The chemical reaction for the generation of gas in an automobile safety air bag is 2NaN3(s)→ 2Na(s)+3N2(g)
What volume of gas is produced if there are 130.0 grams of NaN3 used in the
reaction? (The density of nitrogen gas is 0.916 g/L.) Please show your work.
i need help
130 gm is 2 mol of NaN3 so we will get 3 mol of N2 gas as output
That corresponds to 84 gms of mass which corresponds to 91.7 L of Nitrogen at some elevated temperature (i.e above STP)
To find the volume of gas produced in the reaction, you need to use the given information and the molar mass of NaN3.

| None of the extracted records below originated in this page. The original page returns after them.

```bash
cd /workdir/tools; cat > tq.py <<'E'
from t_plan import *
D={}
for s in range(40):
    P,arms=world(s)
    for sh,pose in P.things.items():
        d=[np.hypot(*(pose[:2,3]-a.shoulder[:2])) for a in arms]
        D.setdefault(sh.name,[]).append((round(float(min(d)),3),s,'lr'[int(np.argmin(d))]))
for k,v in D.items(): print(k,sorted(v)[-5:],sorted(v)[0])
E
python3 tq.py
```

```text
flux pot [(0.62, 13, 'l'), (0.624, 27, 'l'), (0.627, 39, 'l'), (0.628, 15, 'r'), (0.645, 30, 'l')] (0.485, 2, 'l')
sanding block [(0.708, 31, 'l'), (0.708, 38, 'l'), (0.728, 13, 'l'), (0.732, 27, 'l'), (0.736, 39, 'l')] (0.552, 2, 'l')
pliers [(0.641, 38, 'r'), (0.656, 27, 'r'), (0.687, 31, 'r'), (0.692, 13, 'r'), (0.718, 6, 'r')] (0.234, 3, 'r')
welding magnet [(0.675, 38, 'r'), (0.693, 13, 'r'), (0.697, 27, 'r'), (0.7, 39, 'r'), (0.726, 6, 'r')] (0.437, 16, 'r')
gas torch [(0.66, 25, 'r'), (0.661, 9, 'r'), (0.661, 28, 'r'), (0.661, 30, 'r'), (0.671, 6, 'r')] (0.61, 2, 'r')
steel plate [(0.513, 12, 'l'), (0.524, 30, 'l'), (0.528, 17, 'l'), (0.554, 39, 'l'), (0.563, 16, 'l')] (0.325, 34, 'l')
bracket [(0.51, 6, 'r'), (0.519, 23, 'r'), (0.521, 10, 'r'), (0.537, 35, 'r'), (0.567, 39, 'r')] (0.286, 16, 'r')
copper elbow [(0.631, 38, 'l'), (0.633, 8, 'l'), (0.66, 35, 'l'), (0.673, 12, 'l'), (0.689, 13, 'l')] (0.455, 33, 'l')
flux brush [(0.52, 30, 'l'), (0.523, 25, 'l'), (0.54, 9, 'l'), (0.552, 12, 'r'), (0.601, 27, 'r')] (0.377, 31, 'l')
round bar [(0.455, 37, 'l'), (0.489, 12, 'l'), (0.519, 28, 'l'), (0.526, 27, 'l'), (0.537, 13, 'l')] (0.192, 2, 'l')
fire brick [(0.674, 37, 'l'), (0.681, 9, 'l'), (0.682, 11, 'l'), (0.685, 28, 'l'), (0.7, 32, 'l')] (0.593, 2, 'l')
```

First, determine the number of moles of NaN3:
Molar mass of NaN3 = (22.99 g/mol + 14.01 g/mol + (3 * 16.00 g/mol)) ≈ 65.01 g/mol
Number of moles of NaN3 = mass of NaN3 / molar mass of NaN3
= 130.0 g / 65.01 g/mol
≈ 1.998 mol
From the balanced chemical equation, you can see that for every 2 moles of NaN3, 3 moles of N2 are produced. Therefore, you have:
Number of moles of N2 = (3 mol N2 / 2 mol NaN3) * (1.998 mol NaN3)
≈ 2.997 mol N2
Next, you can calculate the volume of N2 gas using the given density:
Volume of N2 = mass of N2 / density of N2
= (2.997 mol N2) * (28.02 g/mol) / (0.916 g/L)
≈ 92.33 L
Therefore, the volume of gas produced in the reaction is approximately 92.33 liters.
2NaN3 ==> 2Na + 3N2
mols N2 gas = grams/molar mass = x mols N2
Using the coefficients in the balanced equation, convert mols N2 to mols NaN3. That's x mols N2*(2 mols NaN3/3 mols N2) = x mols N2*(2/3) = ? mols NaN3.
Then ? mols NaN3 x molar mass NaN3 = grams NaN3.